Q & A — December 2004
By Capt. Ken Kreisler
2: Extending battery life
I use a pair of deep-cycle,
12-volt house batteries and have heard of a charging process known as
equalizing that can extend battery life. Can you explain? A.L.,
During equalizing the charging voltage is boosted to as high as 15 or 16 volts. However, if the current (amperage) is not controlled—that is, held to no more than five percent of the battery’s amp-hour rating—the internal temperature of the battery can exceed 125ºF, and therefore the battery may “cook.” For example, a battery with a 200 amp-hour rating should be equalized with 10 amps of current. Sealed or gelcell batteries cannot be equalized, as the sealed case prevents distilled water from being added or gas pressure equalized. The more sophisticated and, therefore, more expensive battery chargers and inverters with multistage chargers equalize deep-cycle batteries automatically.
If your charger does not have this feature, you’ll want to equalize one battery at a time. First, to prevent damage, shut off all D.C. electronic equipment that cannot tolerate such high voltage. Whenever you work around batteries, you should wear protective eyewear, gloves, and clothing. And do not leave the batteries unattended.
To begin the process, fully charge the battery at an ambient temperature of no more than 80ºF. Check each cell to make sure the electrolyte is at the proper level. Leave the vented caps on. As you apply the current, several things will happen. During any battery charging—and especially with this process because of the high voltage used—gas will be emitted. Since this is an explosive mixture of hydrogen and oxygen gas, proper ventilation is crucial, and avoid any open flame or spark.
The vigorous action caused by the elevated voltage will loosen the crystallized sulfate left on the plate, causing it to fall to the bottom of the battery casing and exposing fresh lead to the electrolyte. If any cells begin to “spit” or emit liquid, terminate the equalizing cycle.

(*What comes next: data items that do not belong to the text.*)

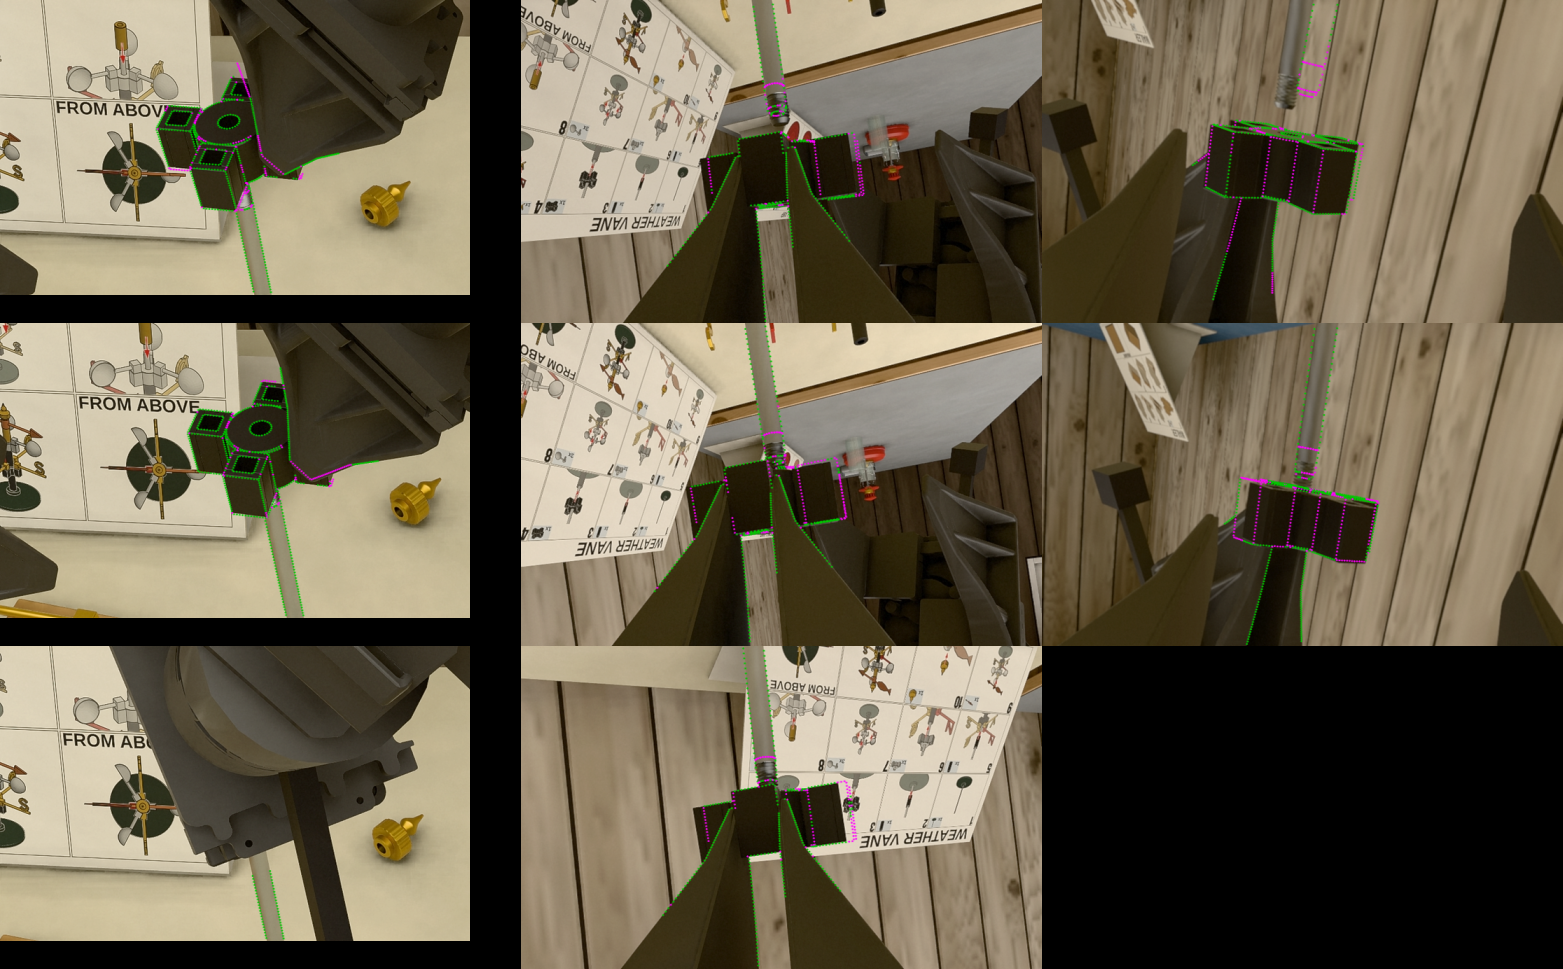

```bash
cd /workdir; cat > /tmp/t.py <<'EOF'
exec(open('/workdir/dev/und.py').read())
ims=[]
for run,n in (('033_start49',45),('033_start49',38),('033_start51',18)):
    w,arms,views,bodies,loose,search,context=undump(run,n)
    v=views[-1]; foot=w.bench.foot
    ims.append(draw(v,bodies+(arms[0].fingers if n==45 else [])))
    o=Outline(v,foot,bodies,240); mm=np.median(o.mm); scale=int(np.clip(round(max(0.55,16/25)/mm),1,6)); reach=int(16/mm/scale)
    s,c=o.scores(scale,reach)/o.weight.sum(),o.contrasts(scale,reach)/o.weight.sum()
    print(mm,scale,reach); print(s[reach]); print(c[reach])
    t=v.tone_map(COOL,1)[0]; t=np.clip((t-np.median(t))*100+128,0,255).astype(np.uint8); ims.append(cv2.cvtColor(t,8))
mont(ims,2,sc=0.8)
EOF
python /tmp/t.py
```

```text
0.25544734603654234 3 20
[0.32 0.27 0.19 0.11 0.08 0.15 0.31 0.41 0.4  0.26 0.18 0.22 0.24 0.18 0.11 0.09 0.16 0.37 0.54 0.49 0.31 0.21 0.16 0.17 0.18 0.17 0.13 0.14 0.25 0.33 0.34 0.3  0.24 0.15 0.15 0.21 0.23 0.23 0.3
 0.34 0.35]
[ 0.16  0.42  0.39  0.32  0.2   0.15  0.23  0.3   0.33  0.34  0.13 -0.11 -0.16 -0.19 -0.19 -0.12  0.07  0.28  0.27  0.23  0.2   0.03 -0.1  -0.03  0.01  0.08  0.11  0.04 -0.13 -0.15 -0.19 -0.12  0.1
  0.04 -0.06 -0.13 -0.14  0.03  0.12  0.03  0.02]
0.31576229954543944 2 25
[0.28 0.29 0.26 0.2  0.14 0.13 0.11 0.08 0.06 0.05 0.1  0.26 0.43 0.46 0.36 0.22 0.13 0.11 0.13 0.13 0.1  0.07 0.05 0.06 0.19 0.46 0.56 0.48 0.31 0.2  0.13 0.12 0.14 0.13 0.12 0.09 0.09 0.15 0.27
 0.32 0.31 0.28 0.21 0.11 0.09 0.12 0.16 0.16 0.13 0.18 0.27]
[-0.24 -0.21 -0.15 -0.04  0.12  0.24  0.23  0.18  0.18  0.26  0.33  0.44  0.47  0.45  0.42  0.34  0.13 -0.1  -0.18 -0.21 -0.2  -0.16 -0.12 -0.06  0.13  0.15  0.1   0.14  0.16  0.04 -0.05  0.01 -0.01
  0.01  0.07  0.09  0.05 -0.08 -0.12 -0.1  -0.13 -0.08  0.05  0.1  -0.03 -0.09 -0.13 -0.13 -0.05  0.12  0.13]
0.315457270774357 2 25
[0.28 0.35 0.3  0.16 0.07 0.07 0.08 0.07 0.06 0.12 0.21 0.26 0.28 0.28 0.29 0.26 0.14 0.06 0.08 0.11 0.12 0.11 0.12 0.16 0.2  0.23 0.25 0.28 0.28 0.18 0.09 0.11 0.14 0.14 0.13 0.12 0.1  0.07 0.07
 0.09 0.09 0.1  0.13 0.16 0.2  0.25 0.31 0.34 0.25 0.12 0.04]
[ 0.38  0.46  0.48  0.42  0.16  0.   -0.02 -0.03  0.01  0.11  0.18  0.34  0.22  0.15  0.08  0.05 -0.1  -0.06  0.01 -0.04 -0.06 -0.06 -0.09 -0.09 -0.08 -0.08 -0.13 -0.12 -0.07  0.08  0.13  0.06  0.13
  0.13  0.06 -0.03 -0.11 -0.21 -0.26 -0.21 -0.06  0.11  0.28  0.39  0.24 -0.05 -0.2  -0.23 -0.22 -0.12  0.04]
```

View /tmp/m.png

Take specific gravity readings every 15 minutes with a hydrometer until all the cells read 1.26. One or two of the cells may be a little slow in reaching this level, and if after several hours of testing, a cell reads lower than the rest by 0.05 or more, it may be dead. Once the weakest cell reaches full charge, the process is over.
Next, top off the electrolyte level with distilled water. Let the batteries rest for at least one hour before measuring the voltage and the specific gravity of the cells again. Use the measurements you get at this reading as the baseline or “full charge” mark for that particular battery. It’s also a good idea to log specific gravity readings once every three or four months to track trouble within the cells.